A new gene-tracking study in Nature shows that mpox spread among people in Nigeria for 8 years before it sparked a global outbreak in 2022.
Using genomic tracing, researchers from Nigeria, the United States, Cameroon, Ethiopia, and Belgium estimate that the ancestor of the clade 2 mpox virus (mpxv) that ignited an international outbreak beginning in May 2022 first emerged in southern Nigeria in August 2014 and spread to 11 Nigerian states before human infections were detected in 2017.
In light of the findings, the authors write, "We need improved surveillance in the wildlife population in the forest systems to better understand the transmission and maintenance of MPXV in animal hosts," as well as better human surveillance.
"We could have very easily prevented the 2022 multi-country outbreak if countries in Africa were given better access to therapeutics, vaccines, and surveillance technologies," says first author Edyth Parker, PhD, MPhil, a researcher with the Institute of Genomics and Global Health and with the International Biosecurity and Biosafety Initiative for Science, in a Scripps Research news release. "In a vulnerably connected world, we cannot neglect epidemics until they get exported to the Global North."
Creating the virus's family tree
Because the clade 2 virus had an unexpected number of genetic mutations, the authors of the study hypothesized that it might have been circulating in Nigeria much longer than previously thought. So the international team of investigators pooled virus samples and lab methods, generating a genomic dataset three times larger than any previous mpox dataset, according to the release.
We cannot neglect epidemics until they get exported to the Global North.
The researchers analyzed 118 viral genomes from human mpox cases in Nigeria and Cameroon from 2018 to 2023. All were clade 2b, which is now endemic in West Africa. Just 9 of the samples were from Cameroon.
They found that 105 of the 109 viruses from Nigeria were the result of human-to-human virus spread, with the other 4 caused by zoonotic transmission, or mpox spread from animals to people. In contrast, all 9 cases in Cameroon were the result of zoonotic spillover.

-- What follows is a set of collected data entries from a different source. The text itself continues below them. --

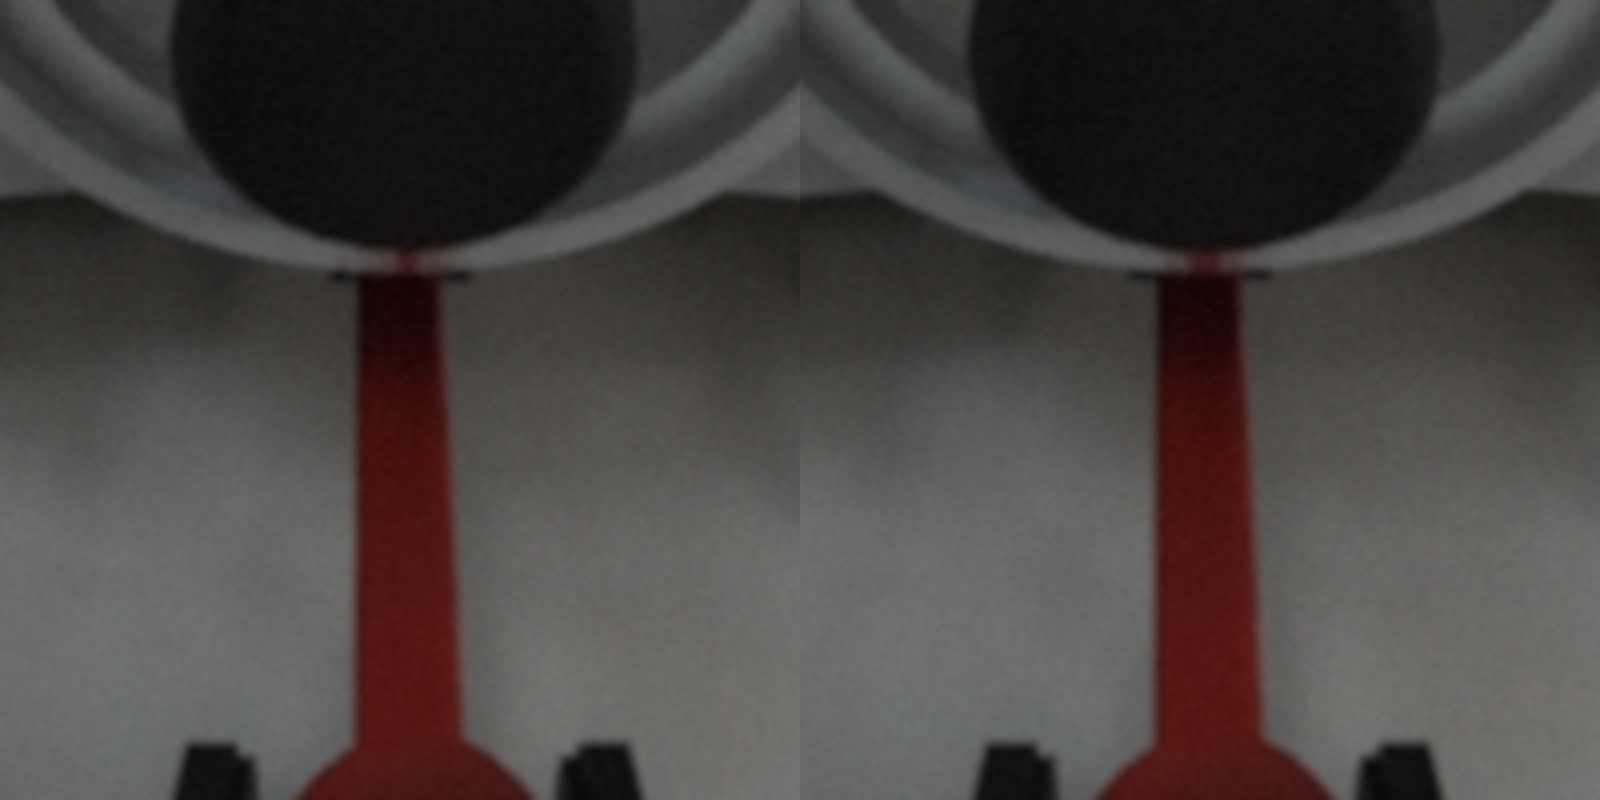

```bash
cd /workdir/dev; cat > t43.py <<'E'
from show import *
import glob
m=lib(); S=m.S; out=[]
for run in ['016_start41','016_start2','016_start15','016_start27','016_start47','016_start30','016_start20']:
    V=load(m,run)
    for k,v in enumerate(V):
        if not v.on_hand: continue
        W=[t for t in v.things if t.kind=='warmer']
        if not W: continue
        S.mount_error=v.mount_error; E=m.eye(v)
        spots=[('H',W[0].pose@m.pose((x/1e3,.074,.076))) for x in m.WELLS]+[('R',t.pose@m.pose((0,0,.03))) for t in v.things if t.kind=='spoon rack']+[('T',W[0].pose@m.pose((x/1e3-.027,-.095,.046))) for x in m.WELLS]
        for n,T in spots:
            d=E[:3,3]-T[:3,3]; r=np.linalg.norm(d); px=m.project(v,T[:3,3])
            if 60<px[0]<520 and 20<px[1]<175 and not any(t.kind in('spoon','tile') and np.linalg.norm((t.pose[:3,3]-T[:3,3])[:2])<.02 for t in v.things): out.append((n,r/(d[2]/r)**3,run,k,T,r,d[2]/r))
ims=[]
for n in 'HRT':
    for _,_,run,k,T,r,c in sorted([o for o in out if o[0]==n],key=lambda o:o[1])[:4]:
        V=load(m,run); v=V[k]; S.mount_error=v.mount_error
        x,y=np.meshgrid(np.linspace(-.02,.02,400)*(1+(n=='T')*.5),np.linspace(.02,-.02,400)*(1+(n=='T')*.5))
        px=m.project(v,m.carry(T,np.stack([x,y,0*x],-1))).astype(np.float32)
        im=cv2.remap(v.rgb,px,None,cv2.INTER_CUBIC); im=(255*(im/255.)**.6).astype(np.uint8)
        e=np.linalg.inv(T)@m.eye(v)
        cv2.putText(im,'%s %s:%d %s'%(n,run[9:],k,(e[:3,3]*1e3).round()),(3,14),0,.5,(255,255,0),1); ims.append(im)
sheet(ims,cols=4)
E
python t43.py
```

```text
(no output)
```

Using a phylogenetic tree created from the genomic analysis, the scientists estimated that the ancestor of outbreak strain emerged in animals in November 2013 in Nigeria and first infected people in southern Nigeria in August 2014. They also showed that southern Nigeria was the main source of subsequent cases of mpox in people, as that is where human-to-human spread was sustained, even though the disease transmitted throughout Nigeria.
'Continual risk of re-emergence'
"The ongoing zoonotic transmission in the forested border regions of Nigeria and Cameroon identified in this study underscores the continuous risk of MPXV emergence and/or re-emergence," the study author wrote. "Furthermore, this risk is likely still significantly underestimated owing to under-ascertainment of cases and sparse genomic data."
This risk is likely still significantly underestimated owing to under-ascertainment of cases and sparse genomic data.
Parker said, "Mpox is no longer just a zoonotic virus in Nigeria; this is very much a human virus. But the fact that there's ongoing zoonotic transmission means there's also a continual risk of re-emergence."
"Global health inequities really impede our ability to control both zoonotic and sustained human transmission," she added. "We cannot continue to neglect either the human epidemics in Africa or the risk of re-emergence—not only does it perpetuate suffering in these regions, it means that inevitably there will be another pandemic."